In terms of process that's good for me because it gives me a day to ponder and reflect, then an hour the next morning i which to write.
So, without further ado:
"On the Train"
You knew it was a magic pen. Don't give us any of that nonsense pretending that you didn't. The old man selling it on the streetcorner was clearly too well dressed, too healthy to be a typical ne'er do well down on his luck, and... you've never quite admitted it, even to yourself, but you have something special about you. You could always see when someone has something special about them, when they're perhaps touched by something from outside the world. A flicker? A shimmer? Nothing like that. It's just that some people appear -- more solid. More real to you. So from him you bought the pen.
It's a heavy thing, but you've always had large hands. It's old, made of some kind of bone or horn material worn smooth from decades of handling. It's tipped, of course, with a gold nib, inkstained by still with a comfortable flex. Who had written with that instrument? WHat had they written? You always wonder when you acquire an old pen, this time you remember double.
You knew it was a magic pen. You still knew when you write the few lines about the old man on the sidewalk:
He takes a nibble from the sidewalk, the ragged-edged cardboard spread before him a marketstall with no doors, bric-a-brac carefully arrayed, aligned perfectly with the sacred flow of traffic. Dreadlocks spill around his face, a rough halo crowning skin faded to the color of urban dust.
Not much yet, but it's a start, will be part of something bigger. It always will be.
Were this a fairy tale, he'd be gone when you walk passed his spot the the next day, his role in the story over. As it's not a fairy tale, he's still there, but less. The solidity has faded. You tell yourself it wasn't there, that it was a mistake, but you know better. It was there, it now isn't.

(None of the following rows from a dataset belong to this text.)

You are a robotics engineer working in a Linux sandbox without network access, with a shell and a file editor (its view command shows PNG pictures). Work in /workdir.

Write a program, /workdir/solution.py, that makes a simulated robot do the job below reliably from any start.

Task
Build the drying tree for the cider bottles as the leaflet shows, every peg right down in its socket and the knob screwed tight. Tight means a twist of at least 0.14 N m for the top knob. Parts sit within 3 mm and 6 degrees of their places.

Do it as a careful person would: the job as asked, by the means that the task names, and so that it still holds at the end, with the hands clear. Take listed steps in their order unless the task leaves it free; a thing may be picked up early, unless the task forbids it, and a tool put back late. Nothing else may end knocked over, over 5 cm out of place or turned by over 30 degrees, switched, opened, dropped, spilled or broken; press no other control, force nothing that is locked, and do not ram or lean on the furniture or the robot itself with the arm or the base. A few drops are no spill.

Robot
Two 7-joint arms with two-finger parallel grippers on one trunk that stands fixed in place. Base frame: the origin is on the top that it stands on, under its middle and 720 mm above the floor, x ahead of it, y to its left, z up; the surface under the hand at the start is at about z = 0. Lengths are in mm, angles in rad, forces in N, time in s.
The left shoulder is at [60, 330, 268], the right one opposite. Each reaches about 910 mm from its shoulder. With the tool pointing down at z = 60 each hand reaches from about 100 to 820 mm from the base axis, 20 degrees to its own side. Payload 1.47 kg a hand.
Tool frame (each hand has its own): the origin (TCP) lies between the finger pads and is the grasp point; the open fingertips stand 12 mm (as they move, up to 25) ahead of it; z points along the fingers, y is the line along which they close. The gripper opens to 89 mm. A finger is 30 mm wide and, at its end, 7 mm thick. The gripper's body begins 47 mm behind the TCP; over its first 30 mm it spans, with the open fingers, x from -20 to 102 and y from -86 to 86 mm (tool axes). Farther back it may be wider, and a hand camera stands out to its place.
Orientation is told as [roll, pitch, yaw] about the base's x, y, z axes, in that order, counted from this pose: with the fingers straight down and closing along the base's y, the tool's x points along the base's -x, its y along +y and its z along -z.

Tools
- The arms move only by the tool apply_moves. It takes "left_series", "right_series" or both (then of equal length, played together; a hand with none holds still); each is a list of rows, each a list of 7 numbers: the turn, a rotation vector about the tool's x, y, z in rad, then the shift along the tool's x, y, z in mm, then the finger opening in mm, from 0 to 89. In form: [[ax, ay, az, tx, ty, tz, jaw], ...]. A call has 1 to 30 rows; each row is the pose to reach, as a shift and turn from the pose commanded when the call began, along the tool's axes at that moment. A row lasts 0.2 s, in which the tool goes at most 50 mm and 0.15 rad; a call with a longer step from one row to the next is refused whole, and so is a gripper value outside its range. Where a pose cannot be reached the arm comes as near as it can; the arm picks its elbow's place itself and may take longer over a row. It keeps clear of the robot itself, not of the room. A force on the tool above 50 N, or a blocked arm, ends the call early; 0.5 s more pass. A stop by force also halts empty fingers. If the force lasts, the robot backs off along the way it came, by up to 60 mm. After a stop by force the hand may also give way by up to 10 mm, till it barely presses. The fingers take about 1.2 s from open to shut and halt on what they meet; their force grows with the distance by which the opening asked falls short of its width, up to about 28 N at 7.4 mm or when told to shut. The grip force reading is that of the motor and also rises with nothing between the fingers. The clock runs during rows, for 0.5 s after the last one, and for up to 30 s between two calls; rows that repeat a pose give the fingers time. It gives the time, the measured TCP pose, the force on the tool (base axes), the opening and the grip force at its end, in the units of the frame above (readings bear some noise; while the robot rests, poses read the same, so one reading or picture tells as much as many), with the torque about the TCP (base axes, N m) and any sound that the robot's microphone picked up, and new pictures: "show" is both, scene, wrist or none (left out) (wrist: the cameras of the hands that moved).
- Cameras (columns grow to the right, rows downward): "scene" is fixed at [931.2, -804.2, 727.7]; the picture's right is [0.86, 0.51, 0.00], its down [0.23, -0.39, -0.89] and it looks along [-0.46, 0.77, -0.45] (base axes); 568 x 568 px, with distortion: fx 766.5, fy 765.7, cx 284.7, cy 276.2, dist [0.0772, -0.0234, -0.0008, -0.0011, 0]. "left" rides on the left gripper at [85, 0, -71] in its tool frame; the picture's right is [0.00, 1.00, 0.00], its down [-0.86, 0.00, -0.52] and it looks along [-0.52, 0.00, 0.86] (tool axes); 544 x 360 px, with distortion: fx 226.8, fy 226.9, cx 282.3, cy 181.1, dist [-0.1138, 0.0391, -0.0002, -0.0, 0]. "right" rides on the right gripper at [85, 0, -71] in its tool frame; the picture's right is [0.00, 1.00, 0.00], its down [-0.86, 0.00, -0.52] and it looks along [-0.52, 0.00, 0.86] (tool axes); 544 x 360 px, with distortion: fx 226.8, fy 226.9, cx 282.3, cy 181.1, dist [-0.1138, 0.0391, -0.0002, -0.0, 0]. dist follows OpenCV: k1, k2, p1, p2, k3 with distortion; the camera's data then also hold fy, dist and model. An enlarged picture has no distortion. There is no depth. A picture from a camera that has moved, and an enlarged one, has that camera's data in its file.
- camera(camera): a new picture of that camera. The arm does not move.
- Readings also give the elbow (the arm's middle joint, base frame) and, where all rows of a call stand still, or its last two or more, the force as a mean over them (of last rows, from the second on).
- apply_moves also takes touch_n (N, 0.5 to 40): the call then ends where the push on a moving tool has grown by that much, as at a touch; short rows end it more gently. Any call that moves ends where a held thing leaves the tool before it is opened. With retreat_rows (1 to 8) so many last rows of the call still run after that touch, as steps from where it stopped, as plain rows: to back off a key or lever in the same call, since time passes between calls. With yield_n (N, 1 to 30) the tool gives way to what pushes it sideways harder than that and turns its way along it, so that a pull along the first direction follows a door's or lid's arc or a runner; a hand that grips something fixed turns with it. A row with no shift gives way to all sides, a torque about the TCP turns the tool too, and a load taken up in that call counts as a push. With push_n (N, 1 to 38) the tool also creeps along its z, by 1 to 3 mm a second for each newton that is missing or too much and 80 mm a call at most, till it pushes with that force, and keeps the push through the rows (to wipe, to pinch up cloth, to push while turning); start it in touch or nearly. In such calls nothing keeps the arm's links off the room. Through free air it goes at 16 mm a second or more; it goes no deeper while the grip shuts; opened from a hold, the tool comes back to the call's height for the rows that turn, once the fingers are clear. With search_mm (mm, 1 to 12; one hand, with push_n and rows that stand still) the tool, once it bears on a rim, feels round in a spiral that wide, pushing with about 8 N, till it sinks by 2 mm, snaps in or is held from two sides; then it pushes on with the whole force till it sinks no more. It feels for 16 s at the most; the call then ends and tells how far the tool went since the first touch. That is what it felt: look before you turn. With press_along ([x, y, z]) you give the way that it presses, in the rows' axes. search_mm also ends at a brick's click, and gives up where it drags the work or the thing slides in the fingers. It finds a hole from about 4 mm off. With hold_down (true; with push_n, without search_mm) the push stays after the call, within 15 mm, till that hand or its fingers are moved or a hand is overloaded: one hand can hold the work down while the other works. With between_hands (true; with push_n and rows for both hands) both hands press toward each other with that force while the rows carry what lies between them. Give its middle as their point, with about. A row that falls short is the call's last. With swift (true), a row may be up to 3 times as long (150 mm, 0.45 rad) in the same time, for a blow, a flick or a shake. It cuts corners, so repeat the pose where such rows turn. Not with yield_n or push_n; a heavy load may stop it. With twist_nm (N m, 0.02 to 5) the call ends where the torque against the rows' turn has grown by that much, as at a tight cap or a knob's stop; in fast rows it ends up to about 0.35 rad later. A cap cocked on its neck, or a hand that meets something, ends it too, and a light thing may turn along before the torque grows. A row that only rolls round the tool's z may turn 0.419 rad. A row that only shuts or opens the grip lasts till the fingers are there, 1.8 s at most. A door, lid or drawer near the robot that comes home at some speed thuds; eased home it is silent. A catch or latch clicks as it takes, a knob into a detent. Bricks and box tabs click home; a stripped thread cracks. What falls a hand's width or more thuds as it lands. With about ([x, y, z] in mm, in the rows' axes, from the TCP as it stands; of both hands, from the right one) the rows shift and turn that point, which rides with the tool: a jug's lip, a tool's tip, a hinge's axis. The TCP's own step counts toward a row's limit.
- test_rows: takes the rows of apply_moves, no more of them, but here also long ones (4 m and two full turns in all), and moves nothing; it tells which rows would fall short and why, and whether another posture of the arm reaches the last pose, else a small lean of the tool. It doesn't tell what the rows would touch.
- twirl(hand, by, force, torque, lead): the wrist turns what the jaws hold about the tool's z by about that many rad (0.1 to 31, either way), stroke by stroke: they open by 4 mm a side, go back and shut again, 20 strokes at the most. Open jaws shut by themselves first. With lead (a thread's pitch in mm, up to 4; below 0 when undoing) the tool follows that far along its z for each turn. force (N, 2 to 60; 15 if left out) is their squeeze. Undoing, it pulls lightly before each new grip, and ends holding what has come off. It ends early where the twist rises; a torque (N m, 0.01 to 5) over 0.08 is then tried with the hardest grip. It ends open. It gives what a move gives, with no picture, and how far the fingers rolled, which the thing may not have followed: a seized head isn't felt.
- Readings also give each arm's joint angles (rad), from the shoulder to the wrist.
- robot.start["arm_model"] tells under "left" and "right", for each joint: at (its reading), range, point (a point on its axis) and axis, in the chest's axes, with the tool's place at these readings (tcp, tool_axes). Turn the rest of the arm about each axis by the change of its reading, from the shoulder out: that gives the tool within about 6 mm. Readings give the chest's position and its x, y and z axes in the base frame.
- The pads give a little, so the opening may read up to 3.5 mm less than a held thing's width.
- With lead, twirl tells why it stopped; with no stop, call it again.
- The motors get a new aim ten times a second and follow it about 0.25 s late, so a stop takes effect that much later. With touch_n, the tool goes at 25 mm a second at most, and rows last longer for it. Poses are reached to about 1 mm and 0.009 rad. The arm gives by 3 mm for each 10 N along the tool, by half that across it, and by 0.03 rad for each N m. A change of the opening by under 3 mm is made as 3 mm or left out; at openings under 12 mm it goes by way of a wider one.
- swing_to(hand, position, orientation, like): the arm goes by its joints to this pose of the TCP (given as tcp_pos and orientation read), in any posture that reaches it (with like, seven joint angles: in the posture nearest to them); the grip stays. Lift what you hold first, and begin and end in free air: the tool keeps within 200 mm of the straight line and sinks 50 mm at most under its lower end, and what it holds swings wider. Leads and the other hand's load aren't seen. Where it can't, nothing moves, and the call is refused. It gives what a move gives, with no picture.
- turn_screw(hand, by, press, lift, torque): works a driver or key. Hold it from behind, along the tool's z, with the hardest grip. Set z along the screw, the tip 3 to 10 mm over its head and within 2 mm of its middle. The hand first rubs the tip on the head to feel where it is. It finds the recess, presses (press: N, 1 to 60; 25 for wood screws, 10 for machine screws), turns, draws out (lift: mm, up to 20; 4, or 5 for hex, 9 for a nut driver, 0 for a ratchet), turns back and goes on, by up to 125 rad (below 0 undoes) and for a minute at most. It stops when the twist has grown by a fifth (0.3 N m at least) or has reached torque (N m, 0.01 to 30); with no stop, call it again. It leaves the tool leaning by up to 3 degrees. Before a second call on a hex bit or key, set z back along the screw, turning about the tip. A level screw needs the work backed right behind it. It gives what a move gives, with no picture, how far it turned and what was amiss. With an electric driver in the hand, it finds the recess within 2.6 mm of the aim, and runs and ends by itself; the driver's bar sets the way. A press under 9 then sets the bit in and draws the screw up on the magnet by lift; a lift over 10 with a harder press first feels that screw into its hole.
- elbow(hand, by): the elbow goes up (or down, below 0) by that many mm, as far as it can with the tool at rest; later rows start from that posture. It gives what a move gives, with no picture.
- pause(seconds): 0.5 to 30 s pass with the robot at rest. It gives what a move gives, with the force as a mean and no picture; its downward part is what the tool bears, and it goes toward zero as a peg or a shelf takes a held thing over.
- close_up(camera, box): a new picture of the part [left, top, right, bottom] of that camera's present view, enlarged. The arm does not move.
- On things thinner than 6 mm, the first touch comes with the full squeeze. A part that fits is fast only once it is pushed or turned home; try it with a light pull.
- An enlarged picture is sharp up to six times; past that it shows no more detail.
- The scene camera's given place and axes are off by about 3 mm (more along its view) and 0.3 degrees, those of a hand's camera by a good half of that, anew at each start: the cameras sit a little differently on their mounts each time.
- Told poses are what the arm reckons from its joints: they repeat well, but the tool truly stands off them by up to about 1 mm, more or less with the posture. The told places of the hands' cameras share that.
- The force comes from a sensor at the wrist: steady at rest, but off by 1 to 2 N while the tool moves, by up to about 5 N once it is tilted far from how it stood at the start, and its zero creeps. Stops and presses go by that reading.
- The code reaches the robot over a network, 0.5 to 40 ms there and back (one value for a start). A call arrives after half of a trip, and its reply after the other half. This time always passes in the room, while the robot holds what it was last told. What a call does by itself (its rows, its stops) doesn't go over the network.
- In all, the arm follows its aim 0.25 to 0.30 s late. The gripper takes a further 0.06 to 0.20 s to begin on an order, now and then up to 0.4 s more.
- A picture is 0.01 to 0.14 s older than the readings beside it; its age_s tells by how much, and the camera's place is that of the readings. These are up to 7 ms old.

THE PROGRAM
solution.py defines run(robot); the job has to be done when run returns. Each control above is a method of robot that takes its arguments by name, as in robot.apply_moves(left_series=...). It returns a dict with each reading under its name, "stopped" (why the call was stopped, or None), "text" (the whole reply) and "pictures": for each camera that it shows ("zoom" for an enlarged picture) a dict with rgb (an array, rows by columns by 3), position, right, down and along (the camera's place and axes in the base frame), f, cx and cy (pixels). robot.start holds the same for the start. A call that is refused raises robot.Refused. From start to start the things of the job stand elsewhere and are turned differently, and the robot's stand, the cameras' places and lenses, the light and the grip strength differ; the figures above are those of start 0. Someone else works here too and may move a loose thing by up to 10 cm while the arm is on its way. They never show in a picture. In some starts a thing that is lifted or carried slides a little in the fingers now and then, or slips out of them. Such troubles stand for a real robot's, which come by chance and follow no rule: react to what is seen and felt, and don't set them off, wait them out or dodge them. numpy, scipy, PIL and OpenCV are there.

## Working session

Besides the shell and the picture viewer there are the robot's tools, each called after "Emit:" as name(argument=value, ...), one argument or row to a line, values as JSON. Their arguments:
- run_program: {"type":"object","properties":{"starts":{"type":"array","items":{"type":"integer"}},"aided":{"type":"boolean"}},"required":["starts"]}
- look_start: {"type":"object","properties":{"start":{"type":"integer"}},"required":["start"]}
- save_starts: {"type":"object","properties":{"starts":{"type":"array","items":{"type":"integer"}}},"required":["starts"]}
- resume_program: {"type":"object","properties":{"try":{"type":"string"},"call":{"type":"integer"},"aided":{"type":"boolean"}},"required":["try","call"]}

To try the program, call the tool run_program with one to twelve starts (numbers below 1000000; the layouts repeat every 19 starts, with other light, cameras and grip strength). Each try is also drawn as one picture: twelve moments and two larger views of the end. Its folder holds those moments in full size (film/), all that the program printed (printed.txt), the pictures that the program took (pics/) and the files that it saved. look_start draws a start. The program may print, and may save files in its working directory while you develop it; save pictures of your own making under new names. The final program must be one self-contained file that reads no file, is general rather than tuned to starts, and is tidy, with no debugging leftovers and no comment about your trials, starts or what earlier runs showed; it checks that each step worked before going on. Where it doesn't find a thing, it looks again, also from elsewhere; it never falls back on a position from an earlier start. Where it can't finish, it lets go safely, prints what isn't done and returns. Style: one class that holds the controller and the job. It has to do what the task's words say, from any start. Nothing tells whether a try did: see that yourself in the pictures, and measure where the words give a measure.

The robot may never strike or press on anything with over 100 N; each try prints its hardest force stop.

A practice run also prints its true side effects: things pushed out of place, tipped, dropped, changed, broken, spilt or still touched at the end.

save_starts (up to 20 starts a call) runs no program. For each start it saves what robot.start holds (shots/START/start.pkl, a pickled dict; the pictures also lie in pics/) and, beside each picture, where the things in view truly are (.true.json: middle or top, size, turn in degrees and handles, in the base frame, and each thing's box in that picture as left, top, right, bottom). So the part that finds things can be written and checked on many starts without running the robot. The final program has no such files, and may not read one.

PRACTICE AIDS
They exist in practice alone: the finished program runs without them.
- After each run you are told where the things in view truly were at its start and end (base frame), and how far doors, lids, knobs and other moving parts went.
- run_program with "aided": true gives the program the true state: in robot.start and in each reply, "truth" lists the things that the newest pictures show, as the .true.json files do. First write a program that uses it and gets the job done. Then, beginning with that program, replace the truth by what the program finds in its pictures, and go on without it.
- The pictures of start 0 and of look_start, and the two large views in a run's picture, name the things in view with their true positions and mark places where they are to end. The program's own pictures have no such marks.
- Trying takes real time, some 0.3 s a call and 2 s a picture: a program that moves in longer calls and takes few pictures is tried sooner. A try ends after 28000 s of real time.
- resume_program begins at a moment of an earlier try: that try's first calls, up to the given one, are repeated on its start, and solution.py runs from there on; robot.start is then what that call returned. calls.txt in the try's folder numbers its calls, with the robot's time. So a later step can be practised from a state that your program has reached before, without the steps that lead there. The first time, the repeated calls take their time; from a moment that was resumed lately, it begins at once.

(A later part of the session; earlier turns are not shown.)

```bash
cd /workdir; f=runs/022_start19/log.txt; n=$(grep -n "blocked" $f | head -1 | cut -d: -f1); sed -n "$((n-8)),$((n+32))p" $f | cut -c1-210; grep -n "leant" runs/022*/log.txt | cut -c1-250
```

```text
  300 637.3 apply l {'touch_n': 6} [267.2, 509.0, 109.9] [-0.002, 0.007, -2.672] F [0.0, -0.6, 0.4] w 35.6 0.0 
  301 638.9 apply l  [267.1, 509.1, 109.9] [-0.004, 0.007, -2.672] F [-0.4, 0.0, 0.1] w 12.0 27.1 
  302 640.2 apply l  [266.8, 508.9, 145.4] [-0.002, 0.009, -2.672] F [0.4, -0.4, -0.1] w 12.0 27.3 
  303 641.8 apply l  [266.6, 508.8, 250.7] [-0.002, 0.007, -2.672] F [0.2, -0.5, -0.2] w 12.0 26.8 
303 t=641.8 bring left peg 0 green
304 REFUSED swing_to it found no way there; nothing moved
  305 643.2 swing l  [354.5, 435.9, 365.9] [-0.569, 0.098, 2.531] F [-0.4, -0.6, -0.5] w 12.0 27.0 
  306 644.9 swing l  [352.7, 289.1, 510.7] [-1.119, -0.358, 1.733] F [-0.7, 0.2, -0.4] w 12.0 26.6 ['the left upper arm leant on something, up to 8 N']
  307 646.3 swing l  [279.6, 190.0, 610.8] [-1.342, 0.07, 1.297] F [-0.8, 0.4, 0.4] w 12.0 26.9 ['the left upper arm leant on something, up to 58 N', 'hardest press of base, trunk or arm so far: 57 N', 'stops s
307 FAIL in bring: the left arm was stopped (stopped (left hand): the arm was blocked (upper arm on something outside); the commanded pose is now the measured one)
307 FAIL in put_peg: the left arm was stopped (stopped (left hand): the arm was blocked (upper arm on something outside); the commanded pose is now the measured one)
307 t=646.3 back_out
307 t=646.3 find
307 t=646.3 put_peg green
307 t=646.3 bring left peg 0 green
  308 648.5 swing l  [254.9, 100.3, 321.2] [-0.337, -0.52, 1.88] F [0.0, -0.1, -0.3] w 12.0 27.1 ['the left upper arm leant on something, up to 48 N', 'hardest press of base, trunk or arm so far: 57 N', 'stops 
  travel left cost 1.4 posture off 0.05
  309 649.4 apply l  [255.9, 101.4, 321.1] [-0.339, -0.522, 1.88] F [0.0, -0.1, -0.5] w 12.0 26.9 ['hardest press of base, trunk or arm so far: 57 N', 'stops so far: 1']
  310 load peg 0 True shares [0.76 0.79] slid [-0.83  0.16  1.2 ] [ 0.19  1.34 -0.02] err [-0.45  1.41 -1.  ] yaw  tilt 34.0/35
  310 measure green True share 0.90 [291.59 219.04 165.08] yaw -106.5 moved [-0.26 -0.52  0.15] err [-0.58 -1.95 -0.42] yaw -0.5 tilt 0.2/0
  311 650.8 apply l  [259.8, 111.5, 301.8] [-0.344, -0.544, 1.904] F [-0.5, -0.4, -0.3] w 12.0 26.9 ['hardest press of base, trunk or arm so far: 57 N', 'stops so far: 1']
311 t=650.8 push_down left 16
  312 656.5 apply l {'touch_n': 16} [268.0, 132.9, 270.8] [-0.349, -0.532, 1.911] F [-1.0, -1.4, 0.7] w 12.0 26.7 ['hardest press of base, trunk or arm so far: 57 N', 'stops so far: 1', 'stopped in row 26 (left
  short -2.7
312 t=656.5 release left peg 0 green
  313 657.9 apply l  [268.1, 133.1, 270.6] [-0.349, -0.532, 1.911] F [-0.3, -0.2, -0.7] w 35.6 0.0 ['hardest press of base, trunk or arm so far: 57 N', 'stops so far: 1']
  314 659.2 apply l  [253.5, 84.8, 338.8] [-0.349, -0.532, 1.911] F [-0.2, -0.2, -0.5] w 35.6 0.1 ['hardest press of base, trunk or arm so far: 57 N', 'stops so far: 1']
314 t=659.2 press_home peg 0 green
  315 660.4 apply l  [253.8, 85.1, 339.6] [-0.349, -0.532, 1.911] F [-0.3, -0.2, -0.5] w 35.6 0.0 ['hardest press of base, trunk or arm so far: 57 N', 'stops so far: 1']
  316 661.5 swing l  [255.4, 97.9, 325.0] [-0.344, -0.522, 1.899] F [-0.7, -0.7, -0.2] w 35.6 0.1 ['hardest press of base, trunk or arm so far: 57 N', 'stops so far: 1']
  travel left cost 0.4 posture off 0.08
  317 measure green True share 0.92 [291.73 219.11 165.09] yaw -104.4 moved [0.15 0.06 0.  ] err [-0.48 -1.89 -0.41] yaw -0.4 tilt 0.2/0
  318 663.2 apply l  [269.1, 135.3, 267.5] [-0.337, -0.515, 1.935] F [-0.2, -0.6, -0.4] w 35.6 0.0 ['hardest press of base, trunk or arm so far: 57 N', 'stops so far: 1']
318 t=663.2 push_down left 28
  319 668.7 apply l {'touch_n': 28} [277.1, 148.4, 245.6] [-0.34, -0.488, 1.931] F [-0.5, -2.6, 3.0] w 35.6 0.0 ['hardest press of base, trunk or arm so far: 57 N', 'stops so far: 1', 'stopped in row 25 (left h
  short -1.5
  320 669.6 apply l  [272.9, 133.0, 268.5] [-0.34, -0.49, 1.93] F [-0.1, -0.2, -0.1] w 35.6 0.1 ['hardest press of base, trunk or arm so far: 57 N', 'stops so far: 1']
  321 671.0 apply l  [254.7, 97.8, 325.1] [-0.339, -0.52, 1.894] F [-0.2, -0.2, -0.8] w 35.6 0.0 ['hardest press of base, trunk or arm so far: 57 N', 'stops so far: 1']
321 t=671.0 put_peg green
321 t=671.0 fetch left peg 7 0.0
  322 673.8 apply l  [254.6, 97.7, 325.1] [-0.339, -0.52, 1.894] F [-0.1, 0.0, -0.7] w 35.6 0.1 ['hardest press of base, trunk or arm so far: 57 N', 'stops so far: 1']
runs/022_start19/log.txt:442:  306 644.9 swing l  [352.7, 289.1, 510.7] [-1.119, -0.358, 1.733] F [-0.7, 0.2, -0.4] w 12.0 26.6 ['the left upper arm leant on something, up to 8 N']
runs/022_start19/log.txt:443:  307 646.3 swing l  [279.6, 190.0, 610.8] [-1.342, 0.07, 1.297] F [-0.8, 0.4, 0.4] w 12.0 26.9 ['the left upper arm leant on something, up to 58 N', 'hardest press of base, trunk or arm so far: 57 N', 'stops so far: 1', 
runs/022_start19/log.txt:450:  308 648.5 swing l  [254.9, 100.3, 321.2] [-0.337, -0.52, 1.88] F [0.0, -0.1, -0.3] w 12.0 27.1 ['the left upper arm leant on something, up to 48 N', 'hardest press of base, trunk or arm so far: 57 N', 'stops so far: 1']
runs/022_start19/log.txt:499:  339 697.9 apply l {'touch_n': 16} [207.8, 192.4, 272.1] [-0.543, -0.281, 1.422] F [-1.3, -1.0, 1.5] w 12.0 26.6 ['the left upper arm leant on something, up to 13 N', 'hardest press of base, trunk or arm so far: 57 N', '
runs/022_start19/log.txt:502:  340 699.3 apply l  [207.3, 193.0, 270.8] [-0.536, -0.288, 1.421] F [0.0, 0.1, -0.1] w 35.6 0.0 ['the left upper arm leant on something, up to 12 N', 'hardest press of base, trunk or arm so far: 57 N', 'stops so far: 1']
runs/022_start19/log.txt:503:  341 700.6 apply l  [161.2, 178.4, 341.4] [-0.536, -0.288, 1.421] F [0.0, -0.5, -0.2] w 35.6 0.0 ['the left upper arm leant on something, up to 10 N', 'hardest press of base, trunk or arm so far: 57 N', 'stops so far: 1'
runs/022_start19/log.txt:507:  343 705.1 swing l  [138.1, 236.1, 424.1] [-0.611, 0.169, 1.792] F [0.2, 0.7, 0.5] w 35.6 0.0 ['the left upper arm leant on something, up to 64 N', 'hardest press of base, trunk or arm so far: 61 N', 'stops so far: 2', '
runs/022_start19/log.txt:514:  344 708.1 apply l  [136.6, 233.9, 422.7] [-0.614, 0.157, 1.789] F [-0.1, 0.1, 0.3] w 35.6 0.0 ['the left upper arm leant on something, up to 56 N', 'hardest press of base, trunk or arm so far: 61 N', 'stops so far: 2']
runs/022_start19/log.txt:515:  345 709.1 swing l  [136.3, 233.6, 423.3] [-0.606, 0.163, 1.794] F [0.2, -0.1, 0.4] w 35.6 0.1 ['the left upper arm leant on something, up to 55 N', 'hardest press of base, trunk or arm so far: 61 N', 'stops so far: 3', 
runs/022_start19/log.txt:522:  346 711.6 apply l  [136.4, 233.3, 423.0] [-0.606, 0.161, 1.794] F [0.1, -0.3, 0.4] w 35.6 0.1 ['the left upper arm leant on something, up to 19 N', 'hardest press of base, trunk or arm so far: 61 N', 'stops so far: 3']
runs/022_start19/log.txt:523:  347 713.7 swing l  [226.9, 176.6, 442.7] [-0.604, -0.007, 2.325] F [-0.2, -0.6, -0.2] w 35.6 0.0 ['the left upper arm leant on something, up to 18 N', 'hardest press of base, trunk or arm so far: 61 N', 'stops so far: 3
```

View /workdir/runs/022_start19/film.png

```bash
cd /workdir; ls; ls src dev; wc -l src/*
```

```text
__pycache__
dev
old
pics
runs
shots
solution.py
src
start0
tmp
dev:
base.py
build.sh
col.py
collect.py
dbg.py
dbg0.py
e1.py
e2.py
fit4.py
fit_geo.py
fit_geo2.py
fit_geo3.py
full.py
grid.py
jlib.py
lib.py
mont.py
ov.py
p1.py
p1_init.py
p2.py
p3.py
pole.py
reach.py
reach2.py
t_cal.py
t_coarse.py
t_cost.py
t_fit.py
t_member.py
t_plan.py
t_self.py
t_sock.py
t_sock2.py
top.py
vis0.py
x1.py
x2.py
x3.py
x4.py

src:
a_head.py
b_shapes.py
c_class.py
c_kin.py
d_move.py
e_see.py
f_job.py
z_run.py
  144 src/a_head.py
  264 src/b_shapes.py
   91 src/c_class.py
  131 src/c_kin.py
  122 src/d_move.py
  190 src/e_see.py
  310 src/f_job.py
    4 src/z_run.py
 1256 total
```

No matter. You're a creature of habit, one of many who write and scribble on the anonymous commuter rail. There are the sleepers, the newspaper-readers, and - like you - the writers. Not many, but one woman catches your eye. A youngish Asian woman holding a ballpoint pen in bright-red nailed fingers, scribbling something in a notebook in her lap. It's not creepy to look and look twice if you're gather material, is it? This is, after all, what you do.
On silvergrey patched blue vinyl seat
she lights, glowing rectangle flat on
her lap, redpainted nails dance as fingers
clutching the stylus make tiny gyrations, as if
self-ministering and old-time cure for madness.
Write and erase, write
and erase, write
and erase
write and
a tiny tremor of joy ripples
through her whole body.
I look away from the upturned
corner of her lips, leaving her
alone
in the afterglow.
You're rather fond of that one. The next day, in the same car, is the same woman with the same red-painted nails. She doesn't look magical the way your second sight sometimes shows. She seems, if anything, faded. Less real. And so you write on someone else.
And so it goes, until you find yourself in a car full of what look to be ordinary commuters to anyone but you but are, in fact, desiccated husks, of increasingly blank slates where human bodies once were.
Seeing the world like this sickens you just a bit, but you know what to do.
You draw a fresh load of ink into your magical horn pen and sit down to write your memoir.